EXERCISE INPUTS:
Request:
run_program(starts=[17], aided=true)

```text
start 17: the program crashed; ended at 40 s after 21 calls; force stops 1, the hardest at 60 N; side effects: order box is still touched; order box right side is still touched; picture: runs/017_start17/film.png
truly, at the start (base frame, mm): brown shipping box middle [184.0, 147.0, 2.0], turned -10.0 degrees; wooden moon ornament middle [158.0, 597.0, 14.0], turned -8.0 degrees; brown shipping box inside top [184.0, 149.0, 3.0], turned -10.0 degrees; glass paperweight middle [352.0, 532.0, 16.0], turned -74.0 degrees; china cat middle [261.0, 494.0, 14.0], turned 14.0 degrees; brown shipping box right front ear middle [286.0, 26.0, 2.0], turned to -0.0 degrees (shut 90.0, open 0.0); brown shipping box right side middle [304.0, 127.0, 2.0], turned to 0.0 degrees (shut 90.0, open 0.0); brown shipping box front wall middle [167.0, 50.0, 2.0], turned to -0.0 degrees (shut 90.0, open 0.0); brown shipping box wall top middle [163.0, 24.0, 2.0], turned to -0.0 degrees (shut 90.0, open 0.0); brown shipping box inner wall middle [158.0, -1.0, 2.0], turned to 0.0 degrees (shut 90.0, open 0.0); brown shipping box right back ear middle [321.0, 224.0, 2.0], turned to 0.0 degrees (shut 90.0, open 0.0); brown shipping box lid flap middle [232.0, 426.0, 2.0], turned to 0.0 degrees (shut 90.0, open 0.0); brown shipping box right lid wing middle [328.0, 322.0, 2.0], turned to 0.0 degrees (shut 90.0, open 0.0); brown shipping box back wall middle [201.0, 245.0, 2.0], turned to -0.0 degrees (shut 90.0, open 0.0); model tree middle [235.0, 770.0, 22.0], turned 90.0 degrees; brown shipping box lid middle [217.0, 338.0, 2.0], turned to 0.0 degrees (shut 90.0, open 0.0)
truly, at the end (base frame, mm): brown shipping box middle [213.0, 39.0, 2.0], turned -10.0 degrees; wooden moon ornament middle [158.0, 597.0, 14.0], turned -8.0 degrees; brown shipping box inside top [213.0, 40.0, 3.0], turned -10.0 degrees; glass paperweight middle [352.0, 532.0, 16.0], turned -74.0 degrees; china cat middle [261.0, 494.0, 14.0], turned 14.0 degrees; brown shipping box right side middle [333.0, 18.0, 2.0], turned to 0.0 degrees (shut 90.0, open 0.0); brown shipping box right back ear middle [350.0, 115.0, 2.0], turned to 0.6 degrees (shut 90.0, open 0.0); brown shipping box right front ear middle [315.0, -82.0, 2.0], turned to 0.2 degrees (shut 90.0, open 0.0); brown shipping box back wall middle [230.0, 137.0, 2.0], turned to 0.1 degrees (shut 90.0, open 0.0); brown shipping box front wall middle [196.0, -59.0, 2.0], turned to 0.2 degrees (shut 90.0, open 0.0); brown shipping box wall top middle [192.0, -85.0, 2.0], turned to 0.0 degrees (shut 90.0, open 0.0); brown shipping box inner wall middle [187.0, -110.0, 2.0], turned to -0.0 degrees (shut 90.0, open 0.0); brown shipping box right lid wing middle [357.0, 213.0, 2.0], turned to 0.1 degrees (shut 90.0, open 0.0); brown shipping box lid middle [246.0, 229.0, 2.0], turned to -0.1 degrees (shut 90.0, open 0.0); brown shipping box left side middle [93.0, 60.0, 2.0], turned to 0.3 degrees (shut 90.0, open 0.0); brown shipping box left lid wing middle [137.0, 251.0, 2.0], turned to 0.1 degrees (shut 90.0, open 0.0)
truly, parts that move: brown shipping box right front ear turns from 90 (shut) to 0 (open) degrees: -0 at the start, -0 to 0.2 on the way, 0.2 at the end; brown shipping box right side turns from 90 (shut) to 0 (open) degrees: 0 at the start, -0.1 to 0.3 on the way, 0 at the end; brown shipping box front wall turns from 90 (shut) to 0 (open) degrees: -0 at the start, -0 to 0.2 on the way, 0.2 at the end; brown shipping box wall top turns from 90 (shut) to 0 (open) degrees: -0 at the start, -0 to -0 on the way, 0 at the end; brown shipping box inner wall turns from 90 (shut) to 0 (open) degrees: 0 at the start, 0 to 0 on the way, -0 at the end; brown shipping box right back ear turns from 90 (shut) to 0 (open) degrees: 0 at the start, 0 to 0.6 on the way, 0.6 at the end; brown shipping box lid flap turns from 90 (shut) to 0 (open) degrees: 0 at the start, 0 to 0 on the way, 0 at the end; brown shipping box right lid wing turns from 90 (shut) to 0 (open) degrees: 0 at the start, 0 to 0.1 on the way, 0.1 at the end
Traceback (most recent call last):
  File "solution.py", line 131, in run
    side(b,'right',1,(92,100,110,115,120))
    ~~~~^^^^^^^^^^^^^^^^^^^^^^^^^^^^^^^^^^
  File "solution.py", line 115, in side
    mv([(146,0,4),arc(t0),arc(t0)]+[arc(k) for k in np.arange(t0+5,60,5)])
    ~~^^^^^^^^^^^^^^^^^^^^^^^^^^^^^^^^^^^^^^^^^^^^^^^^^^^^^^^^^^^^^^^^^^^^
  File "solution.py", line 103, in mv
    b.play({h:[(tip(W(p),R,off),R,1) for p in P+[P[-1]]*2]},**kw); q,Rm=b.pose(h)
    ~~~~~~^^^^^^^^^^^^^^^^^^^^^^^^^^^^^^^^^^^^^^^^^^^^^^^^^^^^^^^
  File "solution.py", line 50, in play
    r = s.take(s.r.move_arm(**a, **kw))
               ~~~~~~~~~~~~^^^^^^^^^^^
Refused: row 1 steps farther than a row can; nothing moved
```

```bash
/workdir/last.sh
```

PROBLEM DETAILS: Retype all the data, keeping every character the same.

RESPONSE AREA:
Request:
run_program(starts=[17], aided=true)

```text
start 17: the program crashed; ended at 40 s after 21 calls; force stops 1, the hardest at 60 N; side effects: order box is still touched; order box right side is still touched; picture: runs/017_start17/film.png
truly, at the start (base frame, mm): brown shipping box middle [184.0, 147.0, 2.0], turned -10.0 degrees; wooden moon ornament middle [158.0, 597.0, 14.0], turned -8.0 degrees; brown shipping box inside top [184.0, 149.0, 3.0], turned -10.0 degrees; glass paperweight middle [352.0, 532.0, 16.0], turned -74.0 degrees; china cat middle [261.0, 494.0, 14.0], turned 14.0 degrees; brown shipping box right front ear middle [286.0, 26.0, 2.0], turned to -0.0 degrees (shut 90.0, open 0.0); brown shipping box right side middle [304.0, 127.0, 2.0], turned to 0.0 degrees (shut 90.0, open 0.0); brown shipping box front wall middle [167.0, 50.0, 2.0], turned to -0.0 degrees (shut 90.0, open 0.0); brown shipping box wall top middle [163.0, 24.0, 2.0], turned to -0.0 degrees (shut 90.0, open 0.0); brown shipping box inner wall middle [158.0, -1.0, 2.0], turned to 0.0 degrees (shut 90.0, open 0.0); brown shipping box right back ear middle [321.0, 224.0, 2.0], turned to 0.0 degrees (shut 90.0, open 0.0); brown shipping box lid flap middle [232.0, 426.0, 2.0], turned to 0.0 degrees (shut 90.0, open 0.0); brown shipping box right lid wing middle [328.0, 322.0, 2.0], turned to 0.0 degrees (shut 90.0, open 0.0); brown shipping box back wall middle [201.0, 245.0, 2.0], turned to -0.0 degrees (shut 90.0, open 0.0); model tree middle [235.0, 770.0, 22.0], turned 90.0 degrees; brown shipping box lid middle [217.0, 338.0, 2.0], turned to 0.0 degrees (shut 90.0, open 0.0)
truly, at the end (base frame, mm): brown shipping box middle [213.0, 39.0, 2.0], turned -10.0 degrees; wooden moon ornament middle [158.0, 597.0, 14.0], turned -8.0 degrees; brown shipping box inside top [213.0, 40.0, 3.0], turned -10.0 degrees; glass paperweight middle [352.0, 532.0, 16.0], turned -74.0 degrees; china cat middle [261.0, 494.0, 14.0], turned 14.0 degrees; brown shipping box right side middle [333.0, 18.0, 2.0], turned to 0.0 degrees (shut 90.0, open 0.0); brown shipping box right back ear middle [350.0, 115.0, 2.0], turned to 0.6 degrees (shut 90.0, open 0.0); brown shipping box right front ear middle [315.0, -82.0, 2.0], turned to 0.2 degrees (shut 90.0, open 0.0); brown shipping box back wall middle [230.0, 137.0, 2.0], turned to 0.1 degrees (shut 90.0, open 0.0); brown shipping box front wall middle [196.0, -59.0, 2.0], turned to 0.2 degrees (shut 90.0, open 0.0); brown shipping box wall top middle [192.0, -85.0, 2.0], turned to 0.0 degrees (shut 90.0, open 0.0); brown shipping box inner wall middle [187.0, -110.0, 2.0], turned to -0.0 degrees (shut 90.0, open 0.0); brown shipping box right lid wing middle [357.0, 213.0, 2.0], turned to 0.1 degrees (shut 90.0, open 0.0); brown shipping box lid middle [246.0, 229.0, 2.0], turned to -0.1 degrees (shut 90.0, open 0.0); brown shipping box left side middle [93.0, 60.0, 2.0], turned to 0.3 degrees (shut 90.0, open 0.0); brown shipping box left lid wing middle [137.0, 251.0, 2.0], turned to 0.1 degrees (shut 90.0, open 0.0)
truly, parts that move: brown shipping box right front ear turns from 90 (shut) to 0 (open) degrees: -0 at the start, -0 to 0.2 on the way, 0.2 at the end; brown shipping box right side turns from 90 (shut) to 0 (open) degrees: 0 at the start, -0.1 to 0.3 on the way, 0 at the end; brown shipping box front wall turns from 90 (shut) to 0 (open) degrees: -0 at the start, -0 to 0.2 on the way, 0.2 at the end; brown shipping box wall top turns from 90 (shut) to 0 (open) degrees: -0 at the start, -0 to -0 on the way, 0 at the end; brown shipping box inner wall turns from 90 (shut) to 0 (open) degrees: 0 at the start, 0 to 0 on the way, -0 at the end; brown shipping box right back ear turns from 90 (shut) to 0 (open) degrees: 0 at the start, 0 to 0.6 on the way, 0.6 at the end; brown shipping box lid flap turns from 90 (shut) to 0 (open) degrees: 0 at the start, 0 to 0 on the way, 0 at the end; brown shipping box right lid wing turns from 90 (shut) to 0 (open) degrees: 0 at the start, 0 to 0.1 on the way, 0.1 at the end
Traceback (most recent call last):
  File "solution.py", line 131, in run
    side(b,'right',1,(92,100,110,115,120))
    ~~~~^^^^^^^^^^^^^^^^^^^^^^^^^^^^^^^^^^
  File "solution.py", line 115, in side
    mv([(146,0,4),arc(t0),arc(t0)]+[arc(k) for k in np.arange(t0+5,60,5)])
    ~~^^^^^^^^^^^^^^^^^^^^^^^^^^^^^^^^^^^^^^^^^^^^^^^^^^^^^^^^^^^^^^^^^^^^
  File "solution.py", line 103, in mv
    b.play({h:[(tip(W(p),R,off),R,1) for p in P+[P[-1]]*2]},**kw); q,Rm=b.pose(h)
    ~~~~~~^^^^^^^^^^^^^^^^^^^^^^^^^^^^^^^^^^^^^^^^^^^^^^^^^^^^^^^
  File "solution.py", line 50, in play
    r = s.take(s.r.move_arm(**a, **kw))
               ~~~~~~~~~~~~^^^^^^^^^^^
Refused: row 1 steps farther than a row can; nothing moved
```

```bash
/workdir/last.sh
```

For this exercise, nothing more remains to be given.